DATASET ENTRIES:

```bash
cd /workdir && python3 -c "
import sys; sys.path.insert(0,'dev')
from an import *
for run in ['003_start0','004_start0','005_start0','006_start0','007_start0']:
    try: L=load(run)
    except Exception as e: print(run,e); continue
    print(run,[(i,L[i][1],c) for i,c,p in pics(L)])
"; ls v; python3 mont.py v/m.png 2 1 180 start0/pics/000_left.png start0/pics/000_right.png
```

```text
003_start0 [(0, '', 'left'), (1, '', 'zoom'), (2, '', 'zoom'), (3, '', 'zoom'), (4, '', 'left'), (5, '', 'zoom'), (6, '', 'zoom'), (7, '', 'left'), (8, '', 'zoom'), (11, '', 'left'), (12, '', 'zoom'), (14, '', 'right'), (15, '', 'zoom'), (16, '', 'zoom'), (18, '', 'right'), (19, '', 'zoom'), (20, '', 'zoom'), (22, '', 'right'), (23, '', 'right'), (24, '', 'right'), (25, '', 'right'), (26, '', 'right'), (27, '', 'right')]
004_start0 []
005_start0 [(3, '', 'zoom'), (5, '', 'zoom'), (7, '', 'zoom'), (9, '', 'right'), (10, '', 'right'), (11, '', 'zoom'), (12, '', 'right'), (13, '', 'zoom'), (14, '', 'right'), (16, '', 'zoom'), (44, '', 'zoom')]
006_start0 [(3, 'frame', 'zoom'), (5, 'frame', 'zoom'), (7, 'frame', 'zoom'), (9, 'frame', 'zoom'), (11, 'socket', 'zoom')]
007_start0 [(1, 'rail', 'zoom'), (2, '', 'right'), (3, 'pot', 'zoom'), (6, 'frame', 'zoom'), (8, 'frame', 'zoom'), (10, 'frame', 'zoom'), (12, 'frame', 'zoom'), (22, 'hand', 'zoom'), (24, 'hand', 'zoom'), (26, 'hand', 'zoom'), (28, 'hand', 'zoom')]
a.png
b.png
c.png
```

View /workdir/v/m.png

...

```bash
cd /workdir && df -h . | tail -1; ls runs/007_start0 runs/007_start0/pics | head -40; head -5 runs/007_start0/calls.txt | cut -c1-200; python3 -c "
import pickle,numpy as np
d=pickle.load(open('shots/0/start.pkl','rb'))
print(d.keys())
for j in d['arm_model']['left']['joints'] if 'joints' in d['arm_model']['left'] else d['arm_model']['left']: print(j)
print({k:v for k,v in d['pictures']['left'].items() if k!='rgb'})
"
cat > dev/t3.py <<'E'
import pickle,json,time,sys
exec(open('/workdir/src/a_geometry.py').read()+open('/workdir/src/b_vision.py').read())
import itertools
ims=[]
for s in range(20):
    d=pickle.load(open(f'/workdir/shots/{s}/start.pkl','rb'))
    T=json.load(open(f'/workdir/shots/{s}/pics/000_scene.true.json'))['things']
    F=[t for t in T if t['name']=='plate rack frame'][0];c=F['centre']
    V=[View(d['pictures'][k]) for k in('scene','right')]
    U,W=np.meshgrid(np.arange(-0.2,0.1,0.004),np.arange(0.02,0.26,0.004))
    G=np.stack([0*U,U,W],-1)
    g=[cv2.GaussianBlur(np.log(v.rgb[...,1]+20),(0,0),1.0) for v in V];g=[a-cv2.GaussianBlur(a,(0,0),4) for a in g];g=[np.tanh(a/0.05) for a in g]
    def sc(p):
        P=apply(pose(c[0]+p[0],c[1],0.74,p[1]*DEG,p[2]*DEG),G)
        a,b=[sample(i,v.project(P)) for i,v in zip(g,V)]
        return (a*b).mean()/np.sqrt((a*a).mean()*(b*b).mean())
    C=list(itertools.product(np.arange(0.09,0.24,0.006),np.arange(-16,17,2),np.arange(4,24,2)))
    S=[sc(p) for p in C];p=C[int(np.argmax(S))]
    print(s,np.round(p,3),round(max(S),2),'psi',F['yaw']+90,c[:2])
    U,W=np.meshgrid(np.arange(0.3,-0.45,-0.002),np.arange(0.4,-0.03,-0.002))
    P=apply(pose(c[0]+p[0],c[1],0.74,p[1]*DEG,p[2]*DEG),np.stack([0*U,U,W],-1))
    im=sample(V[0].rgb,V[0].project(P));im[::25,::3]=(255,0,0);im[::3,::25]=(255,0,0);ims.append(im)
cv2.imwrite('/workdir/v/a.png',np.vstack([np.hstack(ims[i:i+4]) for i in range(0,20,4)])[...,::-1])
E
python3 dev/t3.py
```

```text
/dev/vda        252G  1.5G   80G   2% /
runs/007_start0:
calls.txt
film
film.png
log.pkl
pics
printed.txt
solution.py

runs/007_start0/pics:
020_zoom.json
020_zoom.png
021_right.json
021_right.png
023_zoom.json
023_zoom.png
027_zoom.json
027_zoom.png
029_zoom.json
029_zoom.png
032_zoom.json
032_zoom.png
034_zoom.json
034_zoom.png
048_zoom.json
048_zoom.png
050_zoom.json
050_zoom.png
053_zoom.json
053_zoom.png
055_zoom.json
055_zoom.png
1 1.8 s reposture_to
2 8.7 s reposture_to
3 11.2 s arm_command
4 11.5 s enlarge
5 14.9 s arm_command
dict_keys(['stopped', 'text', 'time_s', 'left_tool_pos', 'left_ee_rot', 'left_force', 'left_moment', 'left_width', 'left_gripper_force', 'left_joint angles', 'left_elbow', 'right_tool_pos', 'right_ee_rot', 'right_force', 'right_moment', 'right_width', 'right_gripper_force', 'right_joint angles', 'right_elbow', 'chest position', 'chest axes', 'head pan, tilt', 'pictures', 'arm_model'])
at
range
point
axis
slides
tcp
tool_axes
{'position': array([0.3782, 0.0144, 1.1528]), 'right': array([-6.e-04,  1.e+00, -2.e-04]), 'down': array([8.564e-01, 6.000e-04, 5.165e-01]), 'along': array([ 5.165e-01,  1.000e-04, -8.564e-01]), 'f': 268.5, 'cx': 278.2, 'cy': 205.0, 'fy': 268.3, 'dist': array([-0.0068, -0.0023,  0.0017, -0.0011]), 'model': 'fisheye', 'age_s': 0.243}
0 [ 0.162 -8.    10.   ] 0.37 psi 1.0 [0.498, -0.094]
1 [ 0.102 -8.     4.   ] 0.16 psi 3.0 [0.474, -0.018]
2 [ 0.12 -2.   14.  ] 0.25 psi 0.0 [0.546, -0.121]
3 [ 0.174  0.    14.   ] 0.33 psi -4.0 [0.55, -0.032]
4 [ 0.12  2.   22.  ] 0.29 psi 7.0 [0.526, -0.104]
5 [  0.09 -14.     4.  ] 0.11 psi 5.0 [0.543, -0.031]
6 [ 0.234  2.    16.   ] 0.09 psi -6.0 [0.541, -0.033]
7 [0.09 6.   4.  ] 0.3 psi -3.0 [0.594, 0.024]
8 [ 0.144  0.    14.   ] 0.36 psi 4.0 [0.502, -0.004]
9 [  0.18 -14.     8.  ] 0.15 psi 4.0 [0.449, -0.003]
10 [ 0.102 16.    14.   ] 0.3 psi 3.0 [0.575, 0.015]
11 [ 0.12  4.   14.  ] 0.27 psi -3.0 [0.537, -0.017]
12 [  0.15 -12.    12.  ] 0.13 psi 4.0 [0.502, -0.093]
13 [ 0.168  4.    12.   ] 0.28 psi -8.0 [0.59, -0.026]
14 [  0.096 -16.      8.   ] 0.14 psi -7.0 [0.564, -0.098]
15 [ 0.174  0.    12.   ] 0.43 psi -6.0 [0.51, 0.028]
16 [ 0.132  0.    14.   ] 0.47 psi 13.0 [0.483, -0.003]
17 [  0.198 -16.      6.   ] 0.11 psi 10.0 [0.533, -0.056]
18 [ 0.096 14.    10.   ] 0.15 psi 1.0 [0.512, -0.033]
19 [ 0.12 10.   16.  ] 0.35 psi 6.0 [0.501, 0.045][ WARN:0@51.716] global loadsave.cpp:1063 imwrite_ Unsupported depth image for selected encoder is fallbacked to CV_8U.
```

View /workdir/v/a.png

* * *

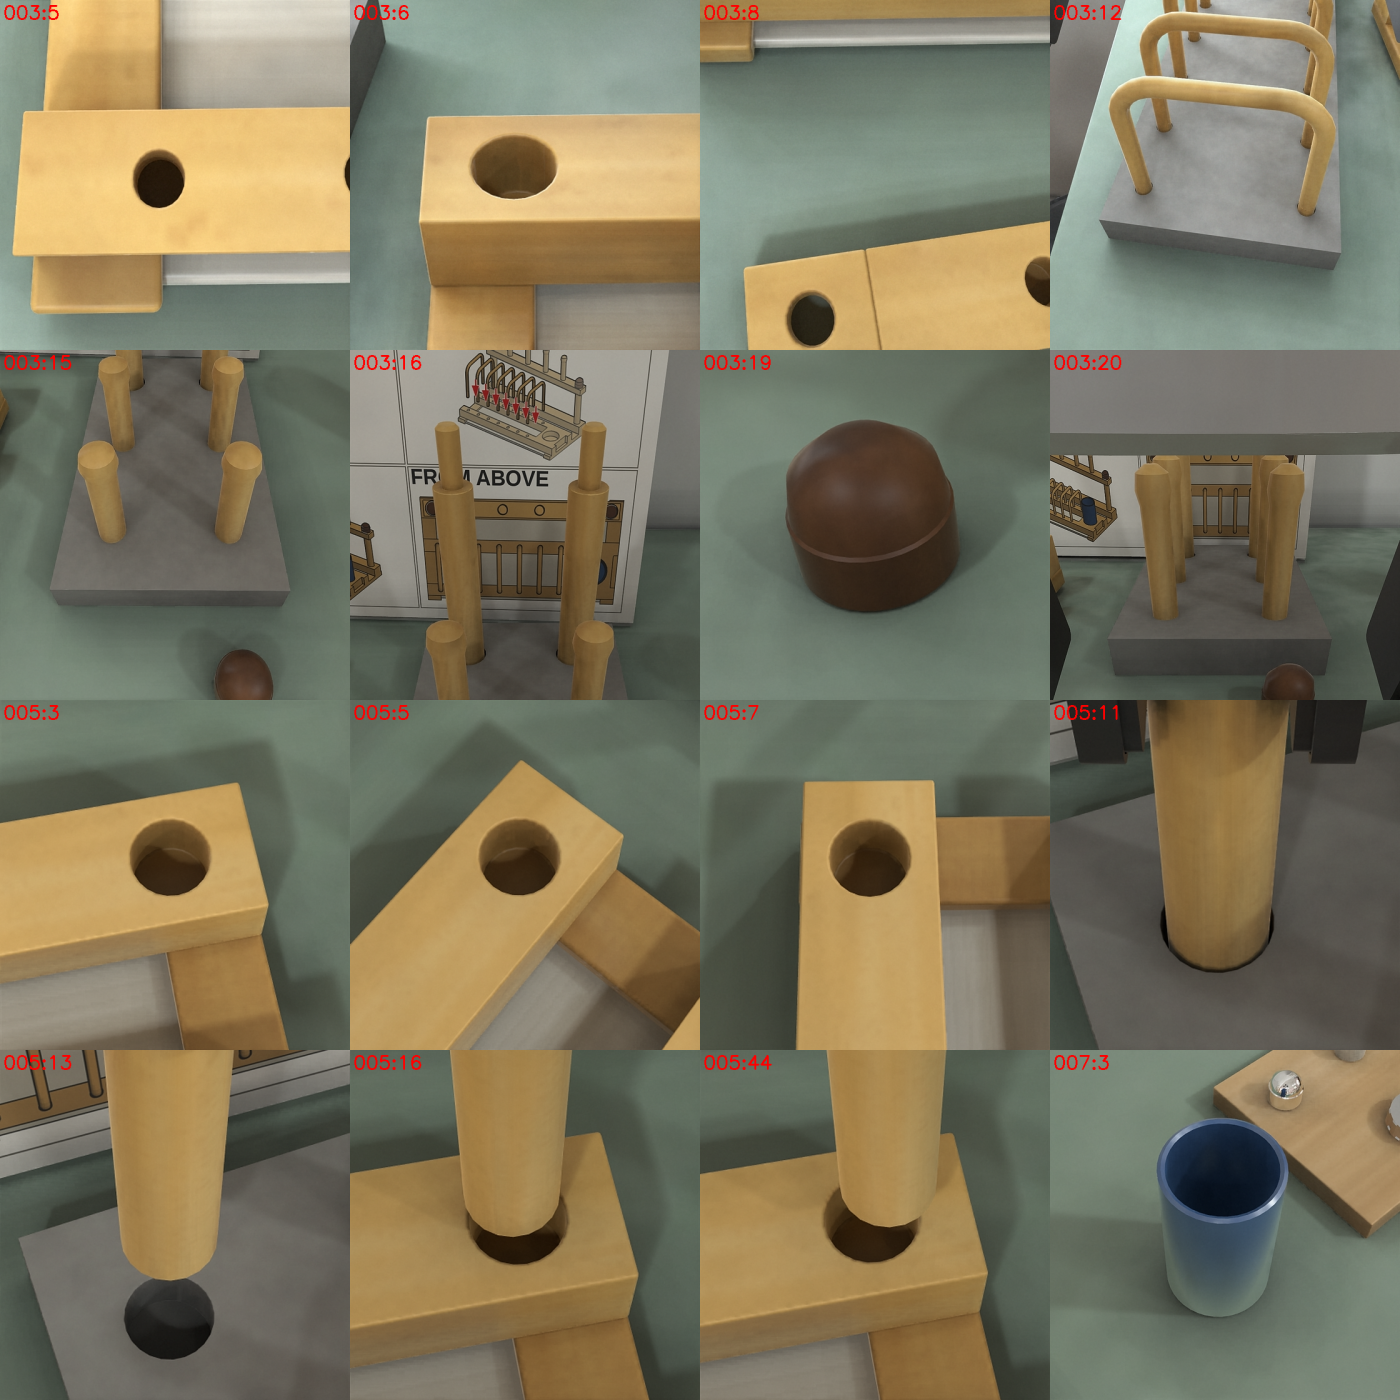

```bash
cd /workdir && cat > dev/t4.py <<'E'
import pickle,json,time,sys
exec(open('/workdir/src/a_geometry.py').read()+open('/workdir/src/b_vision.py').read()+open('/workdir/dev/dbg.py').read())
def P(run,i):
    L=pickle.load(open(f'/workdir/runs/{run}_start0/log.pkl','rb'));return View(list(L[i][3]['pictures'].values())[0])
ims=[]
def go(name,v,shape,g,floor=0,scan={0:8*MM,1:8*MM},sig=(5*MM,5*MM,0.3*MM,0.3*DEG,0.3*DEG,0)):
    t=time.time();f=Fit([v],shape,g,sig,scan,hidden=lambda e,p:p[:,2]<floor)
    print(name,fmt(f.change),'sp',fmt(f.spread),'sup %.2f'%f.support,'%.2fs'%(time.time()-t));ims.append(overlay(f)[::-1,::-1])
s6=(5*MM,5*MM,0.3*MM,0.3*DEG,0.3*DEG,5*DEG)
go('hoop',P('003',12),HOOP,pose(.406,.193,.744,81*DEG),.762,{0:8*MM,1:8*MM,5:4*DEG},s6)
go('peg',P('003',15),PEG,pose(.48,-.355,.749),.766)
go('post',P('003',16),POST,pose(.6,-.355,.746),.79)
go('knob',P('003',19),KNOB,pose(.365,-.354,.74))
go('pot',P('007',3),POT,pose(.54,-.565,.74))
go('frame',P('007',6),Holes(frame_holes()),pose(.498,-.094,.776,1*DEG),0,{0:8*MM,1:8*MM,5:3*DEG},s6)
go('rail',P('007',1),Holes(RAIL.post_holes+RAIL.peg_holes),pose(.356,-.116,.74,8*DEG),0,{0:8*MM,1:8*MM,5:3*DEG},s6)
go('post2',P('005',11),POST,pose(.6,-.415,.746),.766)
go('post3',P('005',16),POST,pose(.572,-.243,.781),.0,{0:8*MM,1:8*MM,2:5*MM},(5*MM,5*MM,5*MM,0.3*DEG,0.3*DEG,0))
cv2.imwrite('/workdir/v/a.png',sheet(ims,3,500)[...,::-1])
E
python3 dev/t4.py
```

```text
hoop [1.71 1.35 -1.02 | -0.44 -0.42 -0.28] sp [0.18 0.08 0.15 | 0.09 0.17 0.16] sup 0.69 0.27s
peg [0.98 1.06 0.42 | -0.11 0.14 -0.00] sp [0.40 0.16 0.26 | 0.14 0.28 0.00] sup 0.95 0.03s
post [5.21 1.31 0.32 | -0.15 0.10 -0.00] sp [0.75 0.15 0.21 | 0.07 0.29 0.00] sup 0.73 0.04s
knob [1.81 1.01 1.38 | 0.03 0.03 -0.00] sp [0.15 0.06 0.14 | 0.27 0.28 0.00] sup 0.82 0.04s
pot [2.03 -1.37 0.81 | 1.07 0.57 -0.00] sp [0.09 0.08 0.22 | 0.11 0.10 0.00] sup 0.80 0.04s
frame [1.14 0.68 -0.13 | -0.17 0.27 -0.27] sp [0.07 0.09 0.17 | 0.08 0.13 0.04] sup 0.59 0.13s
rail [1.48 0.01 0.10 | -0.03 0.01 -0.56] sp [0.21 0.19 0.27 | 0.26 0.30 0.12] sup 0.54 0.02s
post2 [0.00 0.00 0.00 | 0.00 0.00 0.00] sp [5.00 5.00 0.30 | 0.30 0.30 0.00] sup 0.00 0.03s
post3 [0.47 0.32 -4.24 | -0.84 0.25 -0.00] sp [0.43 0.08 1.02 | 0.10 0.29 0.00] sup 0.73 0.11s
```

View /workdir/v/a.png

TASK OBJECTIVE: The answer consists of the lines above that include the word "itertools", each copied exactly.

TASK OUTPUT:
import itertools
    C=list(itertools.product(np.arange(0.09,0.24,0.006),np.arange(-16,17,2),np.arange(4,24,2)))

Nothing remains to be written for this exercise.